MediaNews counts properties in Denver, Los Angeles and Oakland, Calif., among its 57 daily newspapers. Sen. John McCain (R., Ariz.) and Rep. Billy Tauzin (R., La.) have sponsored legislation in their respective houses that would remove newspaper-broadcast cross-ownership regulations. But observers see little likelihood for action.

"It is obviously something he believes in," says Mark Buse, who works for Sen. McCain as staff director of the Senate Commerce Committee, but "prospects this year are low. It is not one of his top priorities."

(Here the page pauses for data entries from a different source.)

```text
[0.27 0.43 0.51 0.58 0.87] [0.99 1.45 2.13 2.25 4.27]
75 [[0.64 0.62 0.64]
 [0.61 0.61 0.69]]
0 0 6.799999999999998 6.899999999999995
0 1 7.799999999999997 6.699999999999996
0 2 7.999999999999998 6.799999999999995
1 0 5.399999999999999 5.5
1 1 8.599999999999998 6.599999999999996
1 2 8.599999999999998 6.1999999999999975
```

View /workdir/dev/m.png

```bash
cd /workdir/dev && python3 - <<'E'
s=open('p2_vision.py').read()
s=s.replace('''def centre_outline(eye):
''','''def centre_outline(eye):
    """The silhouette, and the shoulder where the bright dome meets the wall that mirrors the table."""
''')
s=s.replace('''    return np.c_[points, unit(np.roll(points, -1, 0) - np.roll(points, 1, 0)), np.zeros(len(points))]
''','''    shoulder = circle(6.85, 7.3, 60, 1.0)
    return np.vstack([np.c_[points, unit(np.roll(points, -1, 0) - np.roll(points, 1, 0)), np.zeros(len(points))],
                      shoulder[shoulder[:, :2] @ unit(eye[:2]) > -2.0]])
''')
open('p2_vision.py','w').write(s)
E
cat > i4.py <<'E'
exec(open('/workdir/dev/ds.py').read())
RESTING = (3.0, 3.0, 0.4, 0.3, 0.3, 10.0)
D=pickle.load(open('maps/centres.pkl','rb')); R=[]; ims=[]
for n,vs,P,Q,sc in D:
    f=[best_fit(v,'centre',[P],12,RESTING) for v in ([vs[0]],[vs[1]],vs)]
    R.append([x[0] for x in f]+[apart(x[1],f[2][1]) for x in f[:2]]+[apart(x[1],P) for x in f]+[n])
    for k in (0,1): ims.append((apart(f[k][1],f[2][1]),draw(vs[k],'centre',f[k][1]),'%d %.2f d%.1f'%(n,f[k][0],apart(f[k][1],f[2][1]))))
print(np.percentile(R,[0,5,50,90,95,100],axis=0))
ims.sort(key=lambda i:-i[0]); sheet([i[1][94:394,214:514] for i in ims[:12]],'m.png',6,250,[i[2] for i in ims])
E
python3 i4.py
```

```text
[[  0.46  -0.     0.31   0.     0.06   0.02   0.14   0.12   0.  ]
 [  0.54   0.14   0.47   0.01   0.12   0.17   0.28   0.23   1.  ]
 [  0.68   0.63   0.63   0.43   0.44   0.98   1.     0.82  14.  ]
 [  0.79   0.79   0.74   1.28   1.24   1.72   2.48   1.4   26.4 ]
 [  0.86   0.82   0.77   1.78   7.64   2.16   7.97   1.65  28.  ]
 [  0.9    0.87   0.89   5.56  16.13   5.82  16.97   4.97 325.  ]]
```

Industry watchdogs and public policy groups such as the Center for Media Education and media watch group FAIR say they'll fight to support the rule.

"You need to assure effective competition, diverse editorial voices and a choice for marketers and consumers," says Jeff Chester, director of the Center for Media Education. "Right now, the daily newspapers and broadcast stations still dominate public consciousness and we want to preserve that market."

"We're trying to explore the potential of various media, how you aggregate information and spread it out through different media and become more efficient," Mr. Sheehan says. "That's the theory. Whether or not it works, God only knows."